All the FIghter pilots in Sri Lanka Air Force just after the Victory Parade
Left to Right Flying Officer Chinthake Hettiarachchi (F-7 Squadron pilot) Flight Lieutenant Roshan Perera (MiG-27 Squadron pilot) Flight Lieutenant Prabhath Wijekoon (F-7 Squadron pilot) Squadron Leader Priyantha Udayakumara (Kfir Squadron pilot) Squadron Leader Vajira Jayakody (Officer Commanding Operations Kfir Squadron) Squadron Leader Poojana Gunathileke (Officer commanding Training F-7 Squadron) Wing Commander Sampath Wickramaratne (Commanding Officer F-7 Squadron) Group Captain Sajeewa Hendawitharana (Commanding Officer MiG-27 Squadron) Wing Commander Shehan Fernando (Commanding Officer Kfir Squadron) Squadron Leader Asela Jayasekera (Officer Commanding Operations MiG 27 Squadron) Squadron Leader Ranga Thiranagama (Officer commanding Training MiG-27 Squadron) Squadron Leader Dinesh Jayaweera (Officer Commanding Operations F-7 Squadron) Flying Officer Malinga Senanayake (F-7 Squadron pilot) Flying Officer Monath Perera (Kfir Squadron pilot)

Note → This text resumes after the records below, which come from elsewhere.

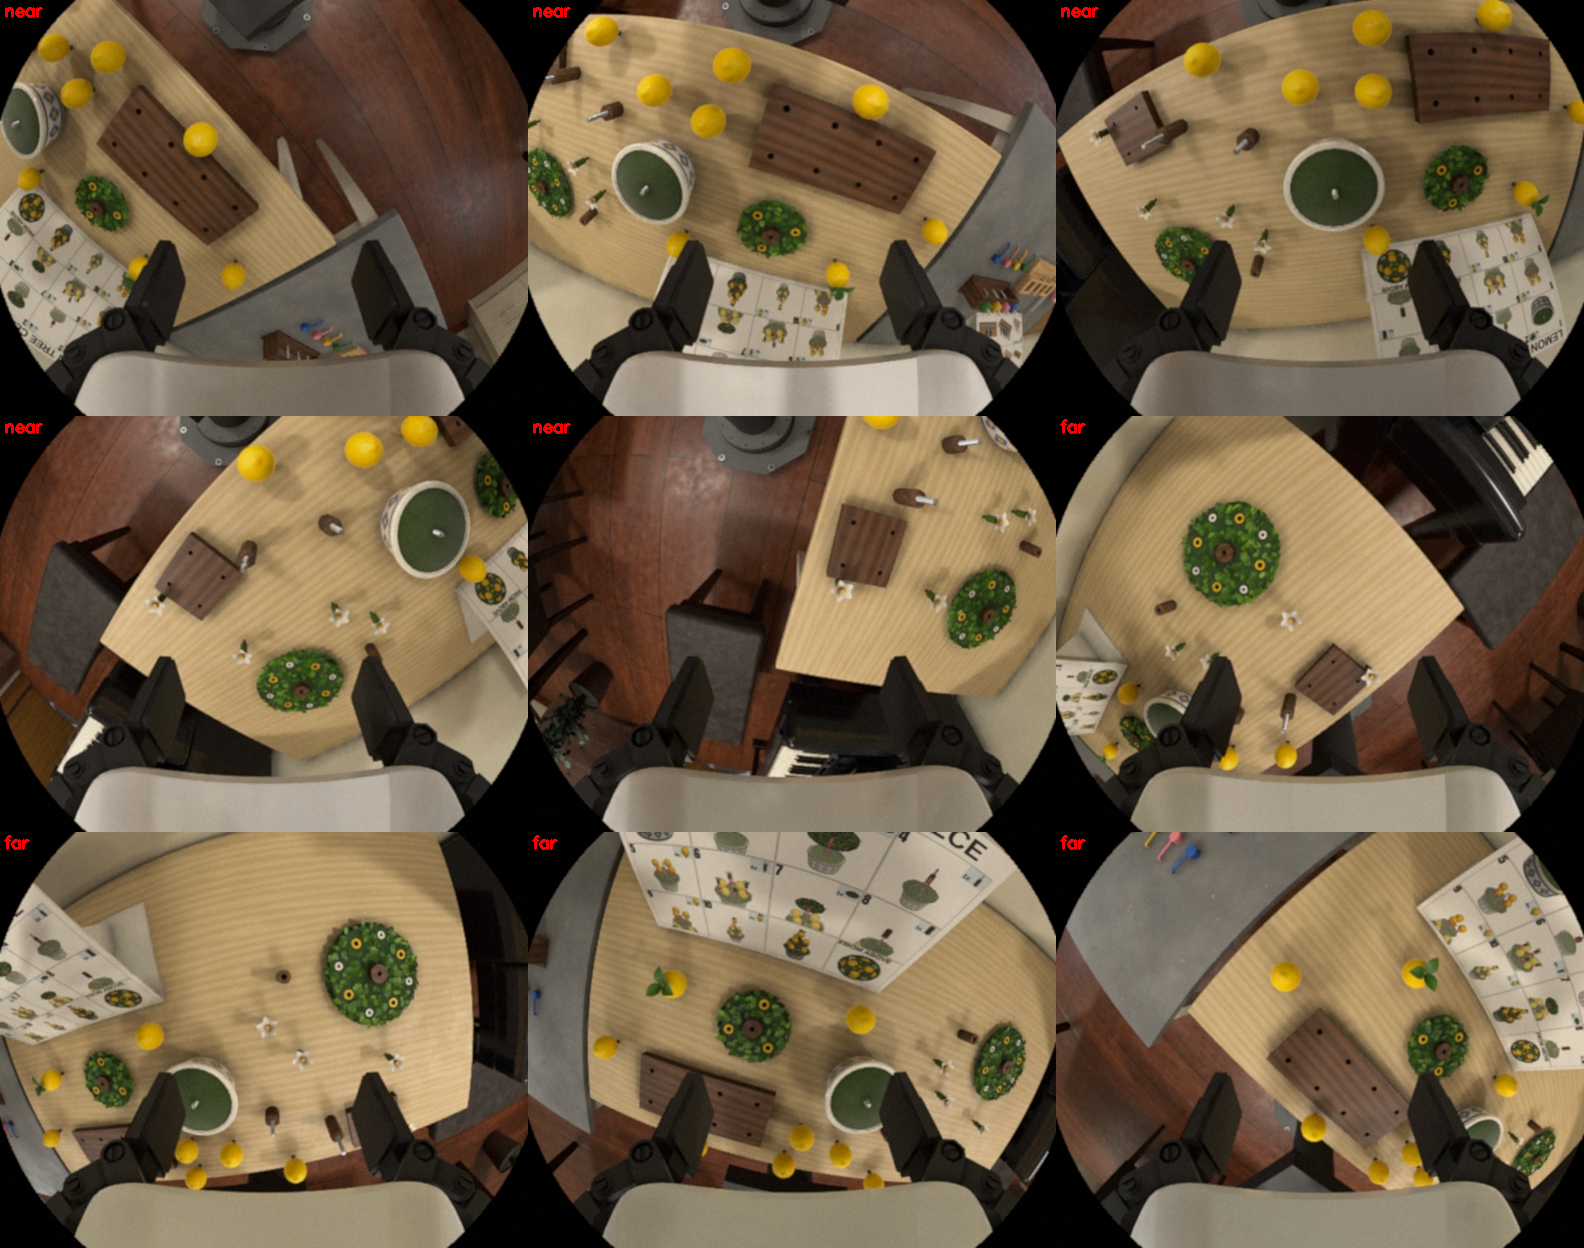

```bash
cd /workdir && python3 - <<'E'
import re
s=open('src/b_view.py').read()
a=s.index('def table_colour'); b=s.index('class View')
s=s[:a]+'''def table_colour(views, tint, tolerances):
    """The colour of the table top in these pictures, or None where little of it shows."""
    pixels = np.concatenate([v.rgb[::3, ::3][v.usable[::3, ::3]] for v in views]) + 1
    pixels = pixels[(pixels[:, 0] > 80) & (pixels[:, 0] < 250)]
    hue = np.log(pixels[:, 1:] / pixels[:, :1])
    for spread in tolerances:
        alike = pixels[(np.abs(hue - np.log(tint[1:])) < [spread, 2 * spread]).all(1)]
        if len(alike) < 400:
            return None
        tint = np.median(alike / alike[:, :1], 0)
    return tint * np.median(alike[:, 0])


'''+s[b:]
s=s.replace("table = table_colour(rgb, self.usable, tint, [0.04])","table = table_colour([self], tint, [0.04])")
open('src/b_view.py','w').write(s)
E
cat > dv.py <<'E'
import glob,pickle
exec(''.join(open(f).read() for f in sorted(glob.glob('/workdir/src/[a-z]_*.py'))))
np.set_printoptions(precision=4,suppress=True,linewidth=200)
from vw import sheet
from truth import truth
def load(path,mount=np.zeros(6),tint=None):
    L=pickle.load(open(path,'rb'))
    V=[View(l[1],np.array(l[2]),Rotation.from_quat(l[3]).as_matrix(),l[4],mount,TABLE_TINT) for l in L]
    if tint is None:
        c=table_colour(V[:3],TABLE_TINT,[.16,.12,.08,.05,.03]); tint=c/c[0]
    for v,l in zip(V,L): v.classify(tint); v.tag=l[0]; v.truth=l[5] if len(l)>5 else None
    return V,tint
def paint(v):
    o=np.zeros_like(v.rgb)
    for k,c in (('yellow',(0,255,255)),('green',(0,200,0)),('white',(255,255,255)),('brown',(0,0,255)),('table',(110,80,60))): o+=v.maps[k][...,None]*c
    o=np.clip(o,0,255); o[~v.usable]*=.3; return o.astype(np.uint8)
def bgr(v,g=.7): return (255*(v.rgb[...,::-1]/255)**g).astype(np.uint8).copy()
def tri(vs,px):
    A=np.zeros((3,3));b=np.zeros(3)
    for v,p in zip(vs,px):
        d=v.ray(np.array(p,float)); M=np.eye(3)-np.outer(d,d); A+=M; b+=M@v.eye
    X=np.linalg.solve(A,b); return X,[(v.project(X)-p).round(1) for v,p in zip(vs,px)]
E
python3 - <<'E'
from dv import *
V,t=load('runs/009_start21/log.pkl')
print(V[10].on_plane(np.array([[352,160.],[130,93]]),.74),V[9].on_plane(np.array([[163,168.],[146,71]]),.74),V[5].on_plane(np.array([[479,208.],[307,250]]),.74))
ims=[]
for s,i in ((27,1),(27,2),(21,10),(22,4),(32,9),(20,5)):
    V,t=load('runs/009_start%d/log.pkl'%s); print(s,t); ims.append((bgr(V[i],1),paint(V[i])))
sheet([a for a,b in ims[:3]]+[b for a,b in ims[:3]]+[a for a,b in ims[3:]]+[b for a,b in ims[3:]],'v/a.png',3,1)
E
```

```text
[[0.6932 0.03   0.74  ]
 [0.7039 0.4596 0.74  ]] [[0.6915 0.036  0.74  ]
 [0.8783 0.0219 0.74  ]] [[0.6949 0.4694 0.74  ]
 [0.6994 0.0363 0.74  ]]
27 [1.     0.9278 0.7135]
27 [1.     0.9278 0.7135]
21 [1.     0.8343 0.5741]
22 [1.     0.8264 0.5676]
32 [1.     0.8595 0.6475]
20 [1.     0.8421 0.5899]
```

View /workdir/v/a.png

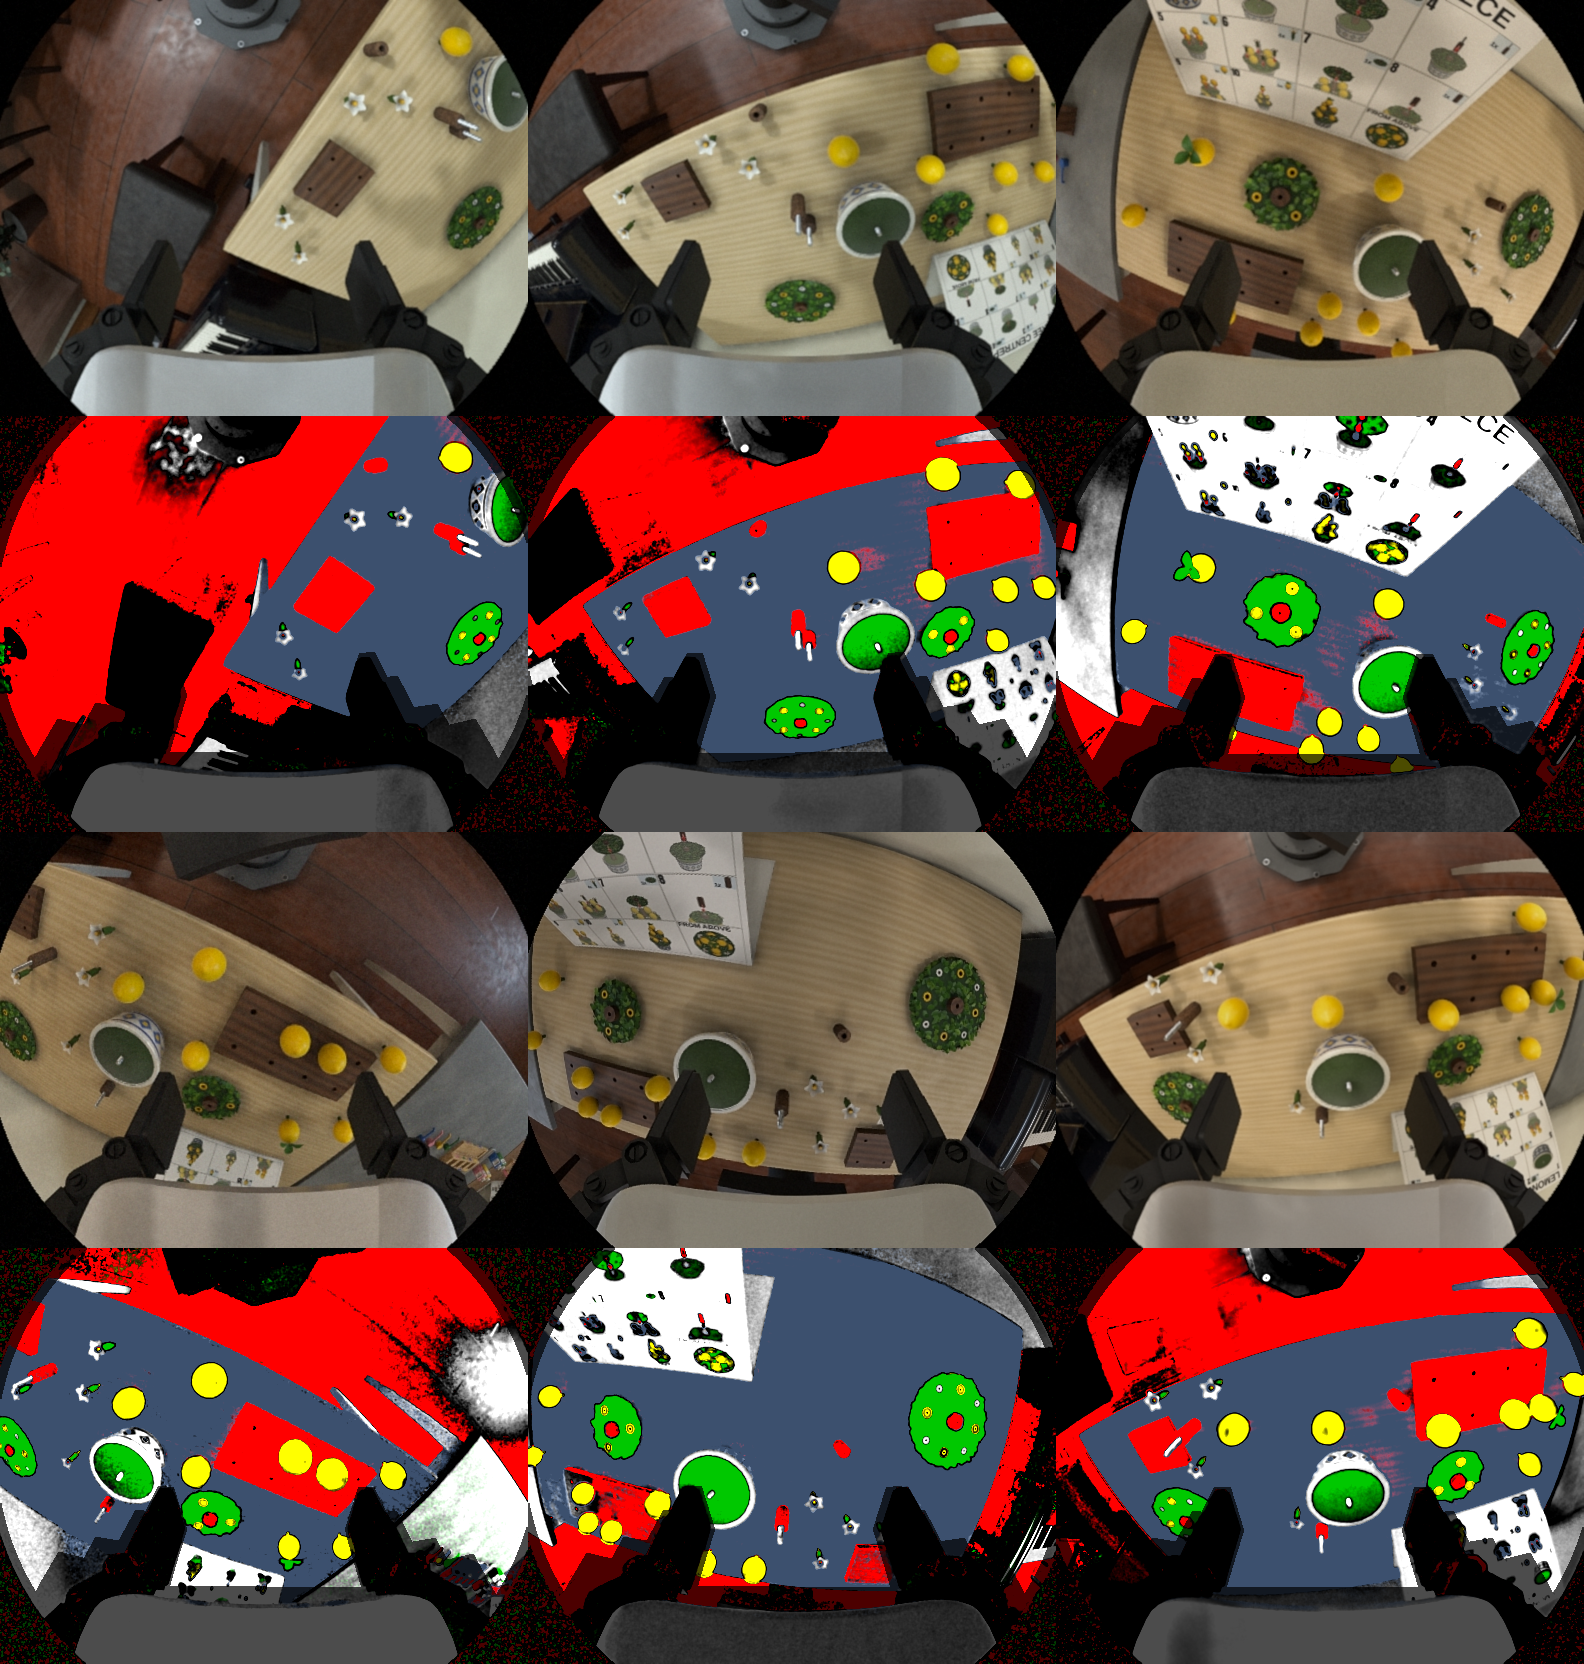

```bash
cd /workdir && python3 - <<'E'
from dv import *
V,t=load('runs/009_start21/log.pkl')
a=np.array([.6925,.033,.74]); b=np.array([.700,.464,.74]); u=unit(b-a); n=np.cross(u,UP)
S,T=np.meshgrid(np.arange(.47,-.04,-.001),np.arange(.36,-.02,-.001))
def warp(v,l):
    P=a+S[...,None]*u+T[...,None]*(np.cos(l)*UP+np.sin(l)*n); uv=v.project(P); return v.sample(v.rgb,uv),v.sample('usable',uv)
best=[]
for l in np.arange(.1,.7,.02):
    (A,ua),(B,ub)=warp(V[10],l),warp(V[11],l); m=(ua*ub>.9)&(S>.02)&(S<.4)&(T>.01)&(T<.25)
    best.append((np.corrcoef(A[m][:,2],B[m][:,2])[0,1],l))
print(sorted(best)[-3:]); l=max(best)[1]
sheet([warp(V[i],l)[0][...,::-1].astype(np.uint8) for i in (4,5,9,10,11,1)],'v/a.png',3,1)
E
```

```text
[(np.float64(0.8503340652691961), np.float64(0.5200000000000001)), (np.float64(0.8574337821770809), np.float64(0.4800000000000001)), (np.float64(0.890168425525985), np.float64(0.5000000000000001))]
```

(Not in photo) Flight Lieutenant Dinesh Nagasena (Officer commanding Training Kfir Squadron) Flight Lieutenant Krishantha Kapugama (MiG-27 Squadron Pilot) Flight Lieutenant Indika Premadasa (MiG-27 Squadron Pilot) Flight Lieutenant Shyam Ranasinghe (MiG-27 Squadron pilot)


According to Group Capt Hendawitharane, the life of a fighter pilot is very interesting with lots of challenges. “When you are a fighter pilot you can go wherever you want in the sky and if you want to reach a top of a huge cloud, you are just there. He said that the fighter pilots would not remember their loved ones or anything as they shoulder a huge responsibility.
“Simply we do not have time to think of anything else as the time for the prey is just an hour. Within that time we have to do everything alone”, he smiled.
The 30-year-old deadly battle is over. Will the job of the fighter pilots be over? “No, they will be the `guns’ who will display the power of the nation, which will boom with new harbours, air ports and tourists from the West”, he said.
With no regrets, the boss of the fighter pilots of the SLAF said that they drew great inspiration during the Eelam War IV when they never took targets to kill innocent civilians, but always inflicted the maximum damage on the terrorists.
“People know little about the occasions that the fighter pilots turned back abandoning the mission when they witnessed innocent people around”, he recalled.